Jubir Pansel KPK: Presiden sebenarnya tidak sengaja memilih kita

Betty menegaskan, mereka tidak memiliki kepentingan politik karena bukan kader partai.

Ronald
Oleh Ronald - Reporter
Jubir Pansel KPK: Presiden sebenarnya tidak sengaja memilih kita
Betty Alisyahbana. ©alsi-itb.org

Presiden Joko Widodo telah memilih sembilan orang perempuan menjadi panitia seleksi calon pimpinan Komisi Pemberantasan Korupsi (KPK). Juru bicara pansel KPK, Betty Alisjahbana mengatakan, Presiden Jokowi sesungguhnya tidak sengaja memilih 9 perempuan menjadi pansel KPK."Presiden sebenarnya tidak sengaja memilih kita semua (perempuan semua). Apa yang dilakukan merupakan independen," kata Betty Alisjahbana, dalam diskusi 'Peranan Pansel KPK Dalam Memilih Pimpinan KPK yang Berkualitas dan Berintegritas', di Coffee Institute, Senopati, Jakarta Selatan, Rabu (27/5).Betty mengatakan, 9 pansel KPK yang ada saat ini dipilih Jokowi memiliki keahlian yang berbeda-beda.
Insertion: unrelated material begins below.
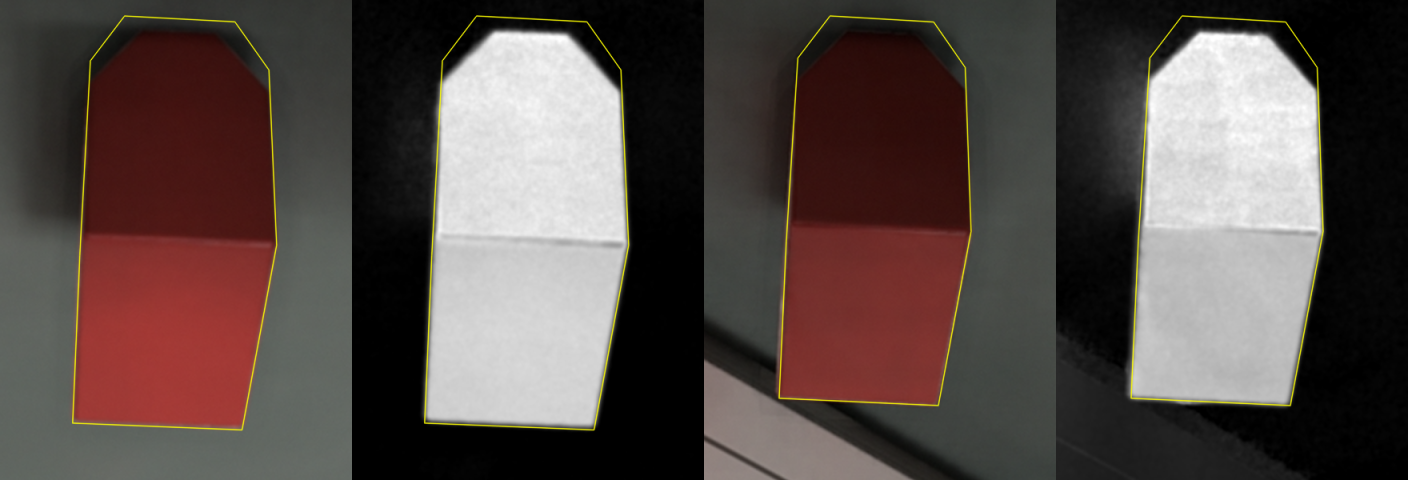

Selain itu, mereka tidak memiliki kepentingan politik karena bukan kader partai."Beliau (Jokowi) ingin KPK konferensif dan beliau mengharapkan KPK ke depan yang berwibawa dan bukan hanya fokus pada penindakan tetapi fokus pada pencegahan membangun institusi yang bersih (korupsi)," tutupnya.Sebelumnya, Dengan waktu yang terbatas, pansel KPK mulai mengumumkan waktu pendaftaran bagi calon pimpinan (capim) KPK."Di dalam pengumuman ini, kita mengundang pendaftaran dari capim dengan persyaratan sesuai pasal 29 Undang-undang KPK. Kami cantumkan juga pendaftaran mulai 5 hingga 24 Juni," kata Betty Alisjahbana di Kantor Sekretariat Negara, Kompleks Istana Kepresidenan, Jakarta, Selasa (26/5).Betty menjelaskan, pansel pimpinan KPK hanya membuka waktu pendaftaran selama 14 hari kerja mulai dari pukul 09.00 WIB-16.00 WIB. Setelah itu, dokumen pendaftaran yang sudah diterima akan dilihat kelengkapannya di tahap seleksi administrasi.Calon yang hendak mendaftar bisa langsung mengirim lamaran ke Kantor Setneg atau mengirim via email. Pada tanggal 27 Juni hingga 27 Juli, pansel KPK akan memberikan kesempatan kepada masyarakat untuk menanggapi calon yang lolos seleksi administrasi. Setelah itu, calon akan mengikuti seleksi makalah dan assesment."Sampai 31 Agustus. Kita sampaikan delapan capim ke Presiden. Setelah itu presiden serahkan ke DPR," tutup Betty.